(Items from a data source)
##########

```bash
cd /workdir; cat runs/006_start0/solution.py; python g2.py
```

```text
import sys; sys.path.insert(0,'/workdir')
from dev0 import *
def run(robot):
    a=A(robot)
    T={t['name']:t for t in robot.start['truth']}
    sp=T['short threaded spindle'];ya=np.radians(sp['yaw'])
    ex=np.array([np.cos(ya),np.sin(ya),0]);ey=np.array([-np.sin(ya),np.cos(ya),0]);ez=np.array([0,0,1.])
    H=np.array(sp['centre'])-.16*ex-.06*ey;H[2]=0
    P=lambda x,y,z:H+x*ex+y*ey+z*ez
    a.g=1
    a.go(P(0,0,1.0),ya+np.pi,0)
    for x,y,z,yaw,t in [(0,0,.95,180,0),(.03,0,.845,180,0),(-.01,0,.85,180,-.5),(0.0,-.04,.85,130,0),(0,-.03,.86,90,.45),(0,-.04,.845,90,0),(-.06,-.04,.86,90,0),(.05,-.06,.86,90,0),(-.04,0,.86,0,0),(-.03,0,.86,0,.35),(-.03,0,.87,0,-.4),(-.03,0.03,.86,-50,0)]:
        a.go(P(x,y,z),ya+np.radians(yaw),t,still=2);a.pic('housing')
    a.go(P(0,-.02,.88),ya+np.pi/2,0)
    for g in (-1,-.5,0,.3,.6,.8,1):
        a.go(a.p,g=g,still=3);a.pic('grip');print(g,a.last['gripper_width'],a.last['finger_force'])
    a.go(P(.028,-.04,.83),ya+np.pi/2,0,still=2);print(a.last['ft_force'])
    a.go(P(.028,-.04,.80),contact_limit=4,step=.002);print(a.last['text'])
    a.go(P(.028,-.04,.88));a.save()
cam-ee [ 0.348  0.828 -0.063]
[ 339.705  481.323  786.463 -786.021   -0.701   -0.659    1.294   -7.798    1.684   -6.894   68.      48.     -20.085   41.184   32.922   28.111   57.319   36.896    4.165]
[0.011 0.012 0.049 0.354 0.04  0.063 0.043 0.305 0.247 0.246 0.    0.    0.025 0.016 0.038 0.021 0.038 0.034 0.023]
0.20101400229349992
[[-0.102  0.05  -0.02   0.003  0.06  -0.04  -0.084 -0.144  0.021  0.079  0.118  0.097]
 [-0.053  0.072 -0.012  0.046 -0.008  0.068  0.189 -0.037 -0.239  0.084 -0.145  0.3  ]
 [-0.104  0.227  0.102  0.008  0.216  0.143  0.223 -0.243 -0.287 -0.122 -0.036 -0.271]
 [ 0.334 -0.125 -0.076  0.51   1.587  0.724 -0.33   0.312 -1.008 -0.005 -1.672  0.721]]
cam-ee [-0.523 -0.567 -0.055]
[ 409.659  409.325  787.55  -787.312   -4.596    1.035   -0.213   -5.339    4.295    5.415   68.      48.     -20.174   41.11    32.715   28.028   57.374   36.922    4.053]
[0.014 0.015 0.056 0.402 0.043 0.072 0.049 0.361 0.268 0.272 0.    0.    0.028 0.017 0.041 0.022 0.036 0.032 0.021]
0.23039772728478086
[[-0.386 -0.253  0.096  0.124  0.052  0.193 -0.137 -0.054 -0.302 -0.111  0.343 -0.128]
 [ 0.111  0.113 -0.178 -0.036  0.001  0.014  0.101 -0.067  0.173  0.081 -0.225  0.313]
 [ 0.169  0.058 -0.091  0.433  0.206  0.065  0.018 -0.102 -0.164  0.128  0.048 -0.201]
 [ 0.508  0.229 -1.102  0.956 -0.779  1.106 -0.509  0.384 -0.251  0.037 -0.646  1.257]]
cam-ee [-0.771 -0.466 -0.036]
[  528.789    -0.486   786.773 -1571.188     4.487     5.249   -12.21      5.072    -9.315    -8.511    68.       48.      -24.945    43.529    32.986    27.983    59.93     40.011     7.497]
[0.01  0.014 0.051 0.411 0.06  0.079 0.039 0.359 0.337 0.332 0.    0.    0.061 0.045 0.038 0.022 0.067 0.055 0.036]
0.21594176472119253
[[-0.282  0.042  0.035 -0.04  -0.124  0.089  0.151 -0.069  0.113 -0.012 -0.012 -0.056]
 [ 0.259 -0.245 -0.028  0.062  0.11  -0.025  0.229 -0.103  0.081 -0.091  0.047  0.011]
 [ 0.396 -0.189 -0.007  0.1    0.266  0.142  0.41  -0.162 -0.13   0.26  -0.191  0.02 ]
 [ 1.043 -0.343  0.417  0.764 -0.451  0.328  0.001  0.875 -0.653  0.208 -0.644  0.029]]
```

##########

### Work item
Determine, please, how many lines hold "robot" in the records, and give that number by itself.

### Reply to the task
3